Sturz über ungesicherte Leitungen einer Kirmes

Das Oberlandesgericht Hamm hat mit Urteil vom 24.03.2015 - 9 U 114/14 über folgenden Fall entschieden: Die Klägerin stürzte während der alljährlich stattfindenden Pflaumenkirmes auf dem Bürgersteig vor ihrem Wohnhaus. Sie war der Auffassung, über ein Versorgungskabel des Fahrgeschäftes des Beklagten gestürzt zu sein. Das Landgericht hatte die Klage abgewiesen, da an der Unfallstelle mehrere Kabel und Leitungen für Strom und Wasser zur Versorgung mehrerer Fahrgeschäfte verlegt waren und nicht geklärt werden konnte, dass die Klägerin über das Kabel gerade des Beklagten gestürzt war.

Das Oberlandesgericht Hamm hat das Urteil des Landgerichts abgeändert und der Klage unter Berücksichtigung eines Mitverschuldens in Höhe von 50 % stattgegeben. Der Beklagte habe die ihm obliegende Verkehrssicherungspflichte verletzt, weil er die zur Versorgung seines Fahrgeschäftes erforderlichen Leitungen und Kabel vor dem Haus der Klägerin nicht so verlegt habe, dass eine Gefährdung der Kirmesbesucher und der Anlieger möglichst gering gehalten wurde. Zwar müssten sich die Besucher einer Kirmes in der Regel auf solche ebenso unvermeidbaren wie bekannten Behinderungen durch Versorgungsleitungen einstellen. Allerdings muss derjenige, der solche Leitungen verlegt, dafür sorgen, dass das immanente Stolper- und Sturzrisiko durch eine sorgfältige Verlegung bzw. Abdeckung der Leitungen möglichst minimiert wird. Lose verlegte Leitungen ohne erkennbare Streckenführung und ohne Sicherung gegen unbeabsichtigte Lageveränderungen genügten der Verkehrssicherungspflicht nicht. Nach der Beweisaufnahme stand fest, dass mehrere Versorgungsleitungen auf dem Gehweg vor dem Haus der Klägerin ungesichert verlegt waren.
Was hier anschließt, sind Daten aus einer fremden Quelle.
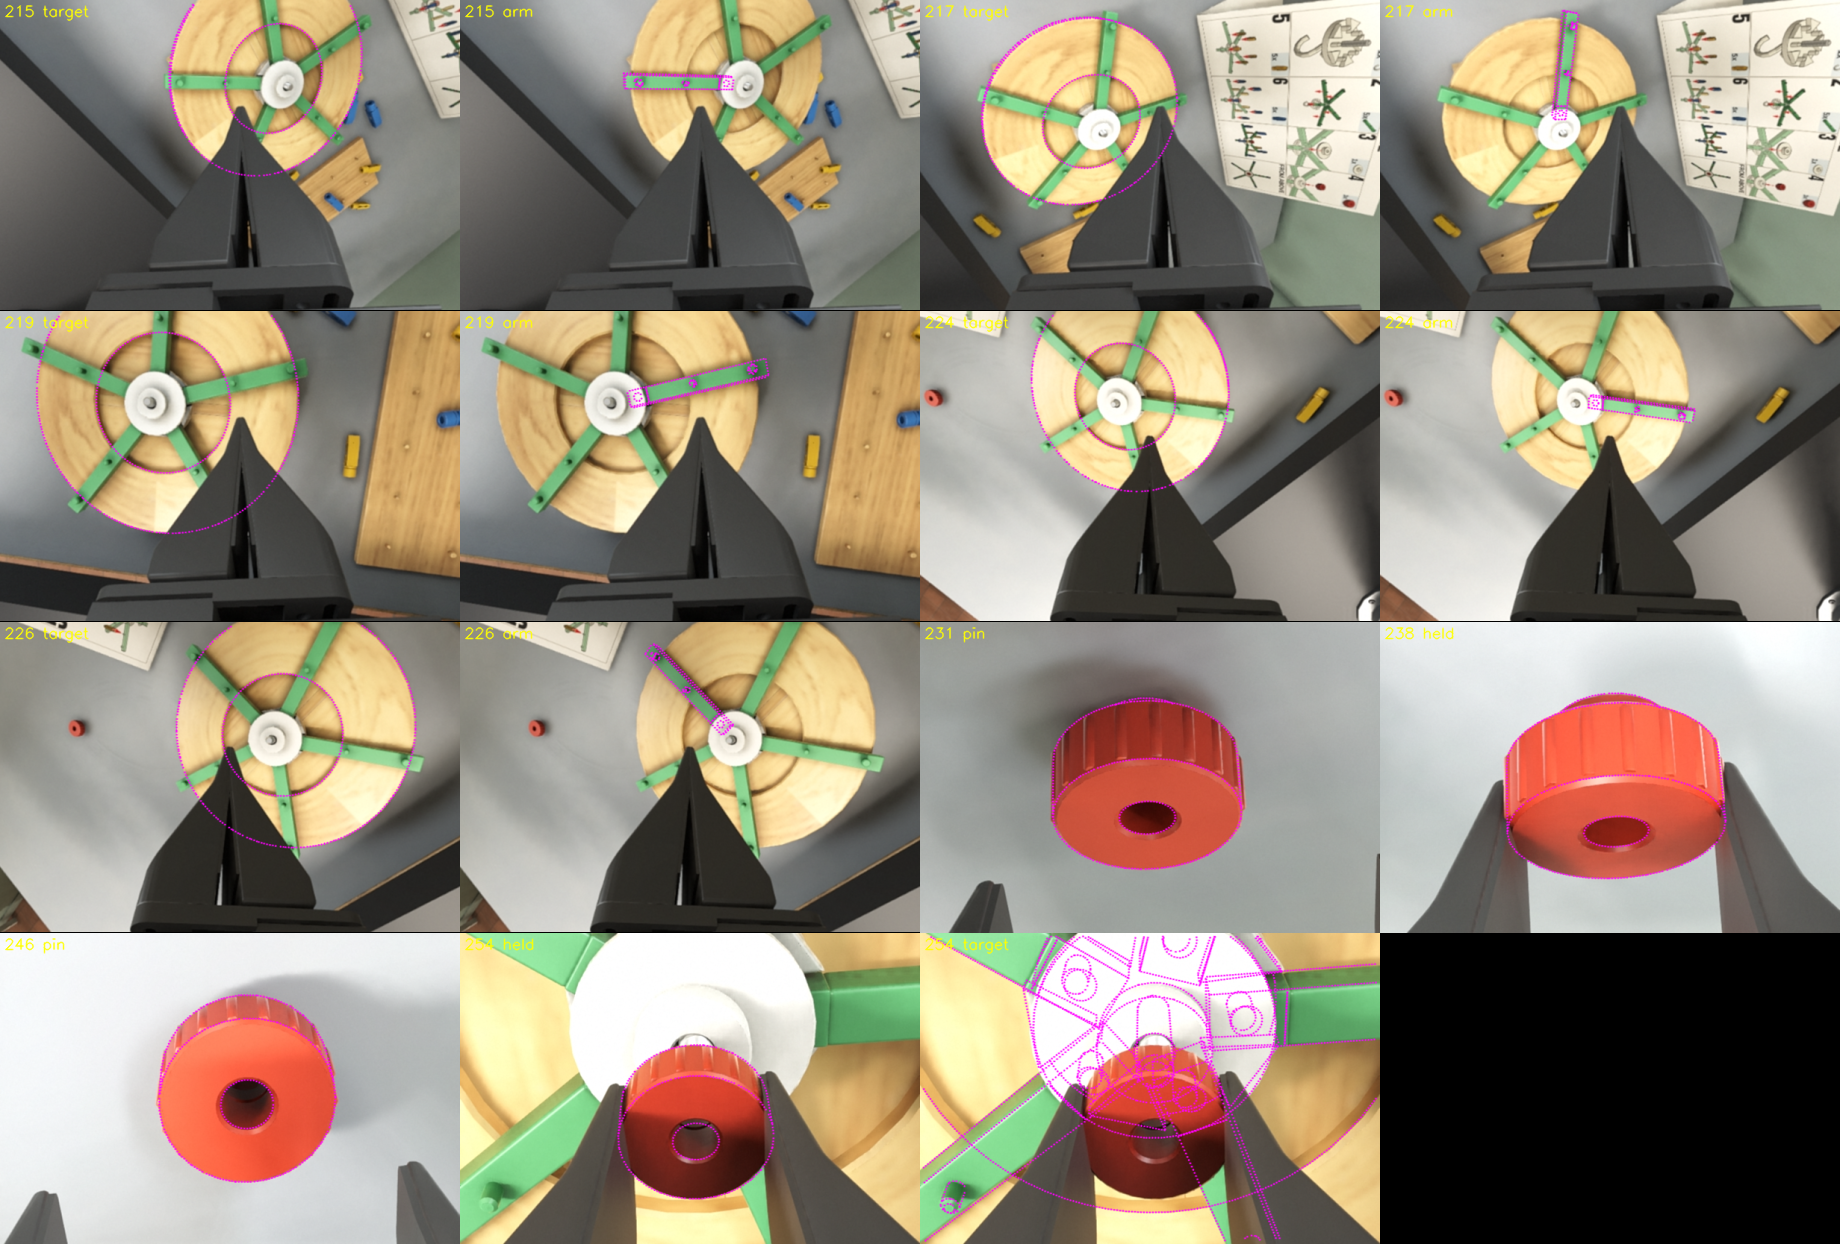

Jedenfalls ein Teil dieser Leitungen konnten dem Beklagten zugeordnet werden. Nach Auffassung des Oberlandesgerichts war unerheblich, ob eine oder mehrere dieser Leitungen auch der Versorgung eines anderen Schaustellers mit Energie oder Frischwasser dienten. Denn zugunsten der Klägerin greife die Vermutungsregelung des § 830 Abs. 1 Satz 2 BGB. Sämtliche in Betracht kommenden Schausteller hatten die von ihnen verlegten Leitungen nicht ausreichend gesichert. Es stand außerdem fest, dass zumindest eine der Leitungen schadensursächlich war. Der Beklagte habe nicht beweisen können, dass die Klägerin über die Versorgungsleitung eines anderen Schaustellers gestolpert ist. Demnach war die Klage dem Grunde nach gerechtfertigt.

Die Klägerin musste sich jedoch ein Mitverschulden anrechnen lassen, da ihr bekannt war, dass die Leitungen nicht ortsfest fixiert oder abgedeckt verlegt waren. Sie hätte sich daher vergewissern müssen, ob sie gefahrlos den Gehsteig vor ihrem Haus betreten könne.